In the Matter of Part IVA of the Childcare Act 1991

In the Matter of Article 42(A) of the Constitution of Ireland

And in the Matter of an Application to Extend the Duration of Special Care Order in Respect of FO

The Child and Family Agency
First Respondent


Second Respondent

[2022] IECA 107

Birmingham P.

Haughton J.

Barniville J.

[2022 No. 19]



Special care – Best interests – Statutory preconditions – Appellant appealing against a special care order – Whether the statutory preconditions to the making of the order were met

Facts: The High Court (Jordan J), on 11th January 2022, in the course of the Minors’ List, extended a special care order in respect of a minor. He did so on foot of an application by the first respondent, the Child and Family Agency (the CFA), to extend an order then in place. The application was supported by the second respondent, the minor’s guardian ad litem, but was opposed by the appellant, the minor’s mother. The appellant appealed to the Court of Appeal. The statutory framework governing the special care regime was introduced by the Child Care (Amendment) Act 2011, s. 10 of which substituted and inserted Part IVA into the Child Care Act 1991. Part IVA, which was commenced on 31st December 2017 by S.I. No. 637 of 2017, was the key provision in that regard. The appellant said that the legislature’s reference to the phrase “continues to exist”, set out in s. 23J(1)(b), precludes, on a literal interpretation, reliance upon behaviour that previously but no longer exists. It was said that the three distinct assessments that the High Court is required to make – labelled as the “adequacy test” in s. 23J(1)(c), the “alternative care test” in s. 23J(1)(d) and the “necessity test” in s. 23J(1)(e) – are wholly inconsistent with the narrow focus, as contended for by the CFA, on only those alternatives that the CFA is then in a position to provide. It was said that if it were otherwise, the tests set out in ss. 23J(1)(c)-(e) would be redundant, as the “best interests test” provided by s. 23J(7) would be the sole consideration. To this, the CFA retorted that what the appellant contended operated on the basis that a child actually in need of special care should be discharged to face risks in the community because ‘notionally’, they could be provided with a community placement, even though, in reality, no such placement was available, adding that it was impossible to see how such a proposition could be seen as vindicating the rights of a child or as being in the best interests of a child. The CFA said that if a purposeful approach is taken, the position is clearer. The long title of the Child Care Act 1991 set out that it was “to provide for the care and protection of children and for related matters”. It was hard to see, the CFA submitted, how a purposive approach could see a child discharged into the community to the uncertain future of the after-hours service where no suitable follow-up placement was actually available.
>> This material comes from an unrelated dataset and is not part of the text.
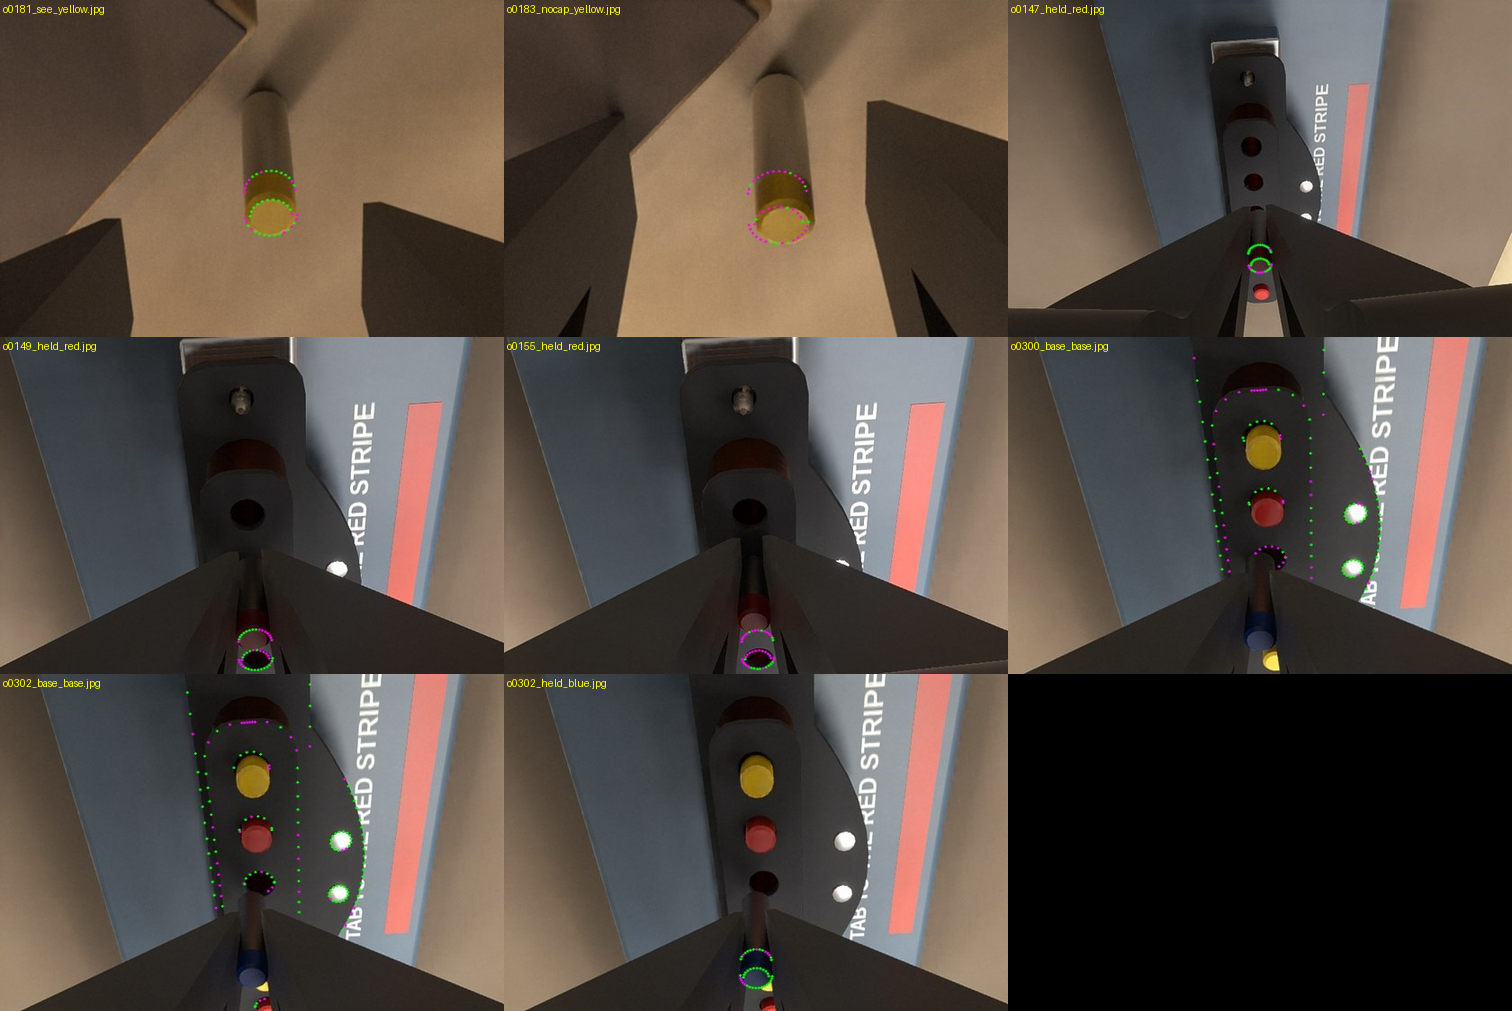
Held by Birmingham P that, having addressed the issues in terms of the choice that was presented to the judge in the High Court to extend special care or to discharge the minor to the community and the uncertainties of the out-of-hours service, while referring to this as a binary choice in the course of exchanges with counsel, it was a choice which could be exercised only one way. Birmingham P held that it was clear from the transcript and the submissions of the parties in the Court of Appeal that the High Court was dealing with a particularly complex and difficult case; however, it was also clear that the judge was conscious of and concerned about the fact that problems with identifying stepdown placements were arising all too frequently. Birmingham P held that it was clear to all concerned that this was not a new phenomenon. Birmingham P did not believe that there could be any question of a judge allowing himself or herself to be overwhelmed by frustration into making an order which was not in the best interests of the child.

Birmingham P held that the orders made in the High Court were unquestionably in the best interests of the minor. For that reason, and specifically because all of the statutory preconditions to the making of the order were met, Birmingham P dismissed the appeal.

Appeal dismissed.

JUDGMENT of the President delivered on the 9th day of May 2022 by Birmingham P


. On 11 th January 2022, the High Court (Jordan J.), in the course of the Minors' List, extended a special care order in respect of F (“the minor”). He did so on foot of an application by the Child and Family Agency (“the CFA”) to extend an order then in place. The application was supported, albeit with great reluctance, by LH, the minor's guardian ad litem (“GAL”), but was opposed by LL, the minor's mother. Before addressing what occurred in the High Court and the arguments that have been advanced in this Court arising therefrom, it is appropriate to say something about the background to the application brought by the CFA and to refer to the relevant statutory architecture, including the legislative history.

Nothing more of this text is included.